Pour comprendre l’histoire particulière de cette ville, nous rencontrons Dasco, coordinateur de l’antenne de la PIJCA à Boda, une personnalité emblématique du village. Il nous emmène sur un petit pont en bois, qui nous paraît au premier abord tout à fait banal. Il nous explique qu’il s’agissait de la « ligne rouge » qui séparait le quartier des musulmans et celui des chrétiens. Pendant la crise, toute personne qui la traversait y laissait sa vie.
Dasco a été la figure de la réconciliation et du dialogue à Boda. Lui-même musulman et marié à une femme chrétienne, il a été séparé d’elle et de leurs enfants pendant la guerre. Forcé de vivre à l’opposé de la ville sans pouvoir retrouver sa famille, il a décidé de prendre les choses en main. Il a été le premier à avoir osé traverser le pont pour engager le dialogue avec les leaders des différents groupes.

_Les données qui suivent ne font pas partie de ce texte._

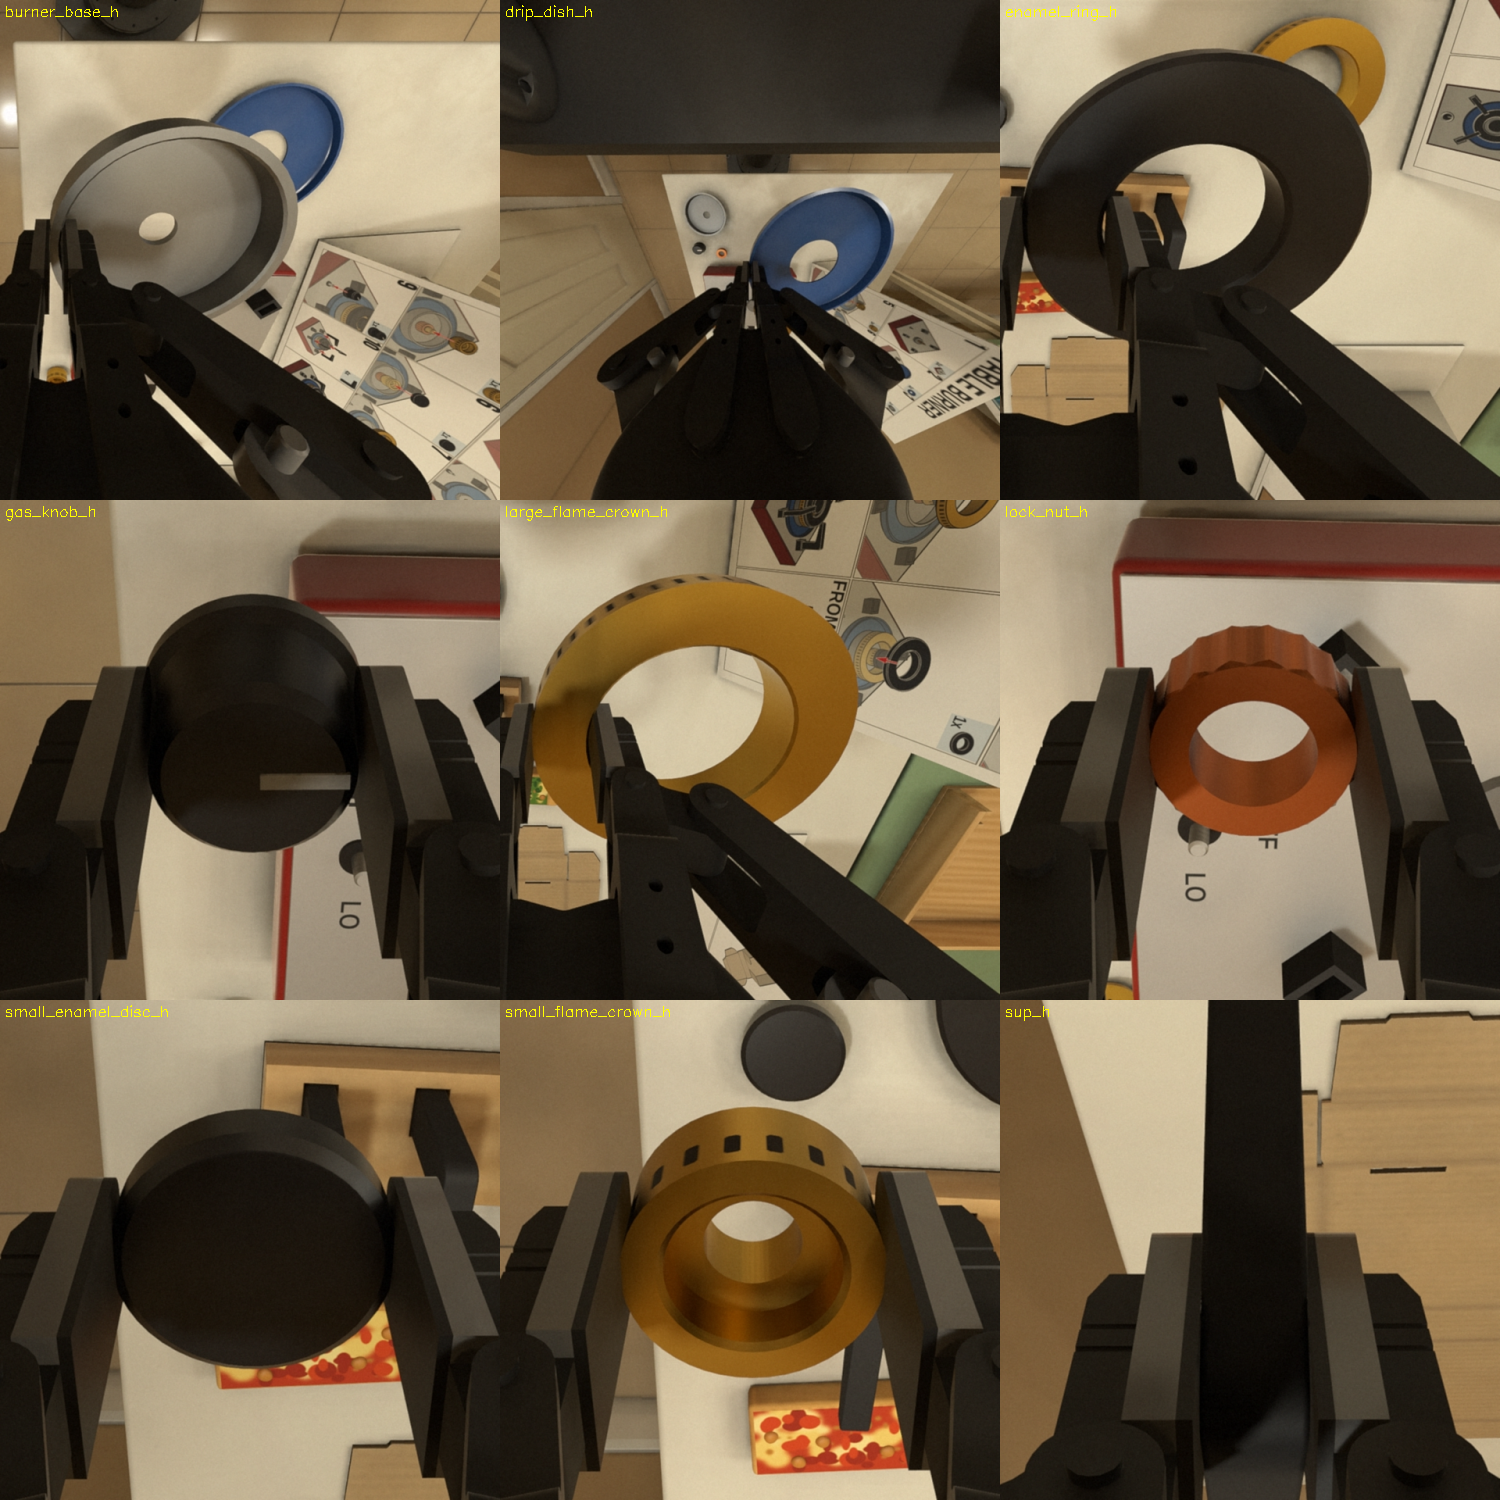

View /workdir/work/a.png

Il a risqué sa vie pour la paix, et son courage a porté ses fruits. Grâce à la détermination des militants de la PIJCA, comme Dasco, le dialogue s’est progressivement rouvert et la situation s’est apaisée. Les blessures sont récentes et le chemin vers une paix durable est long, mais le calme est revenu. Jusqu’à Bangui, la capitale, on parle de Boda comme un « laboratoire de la réconciliation ».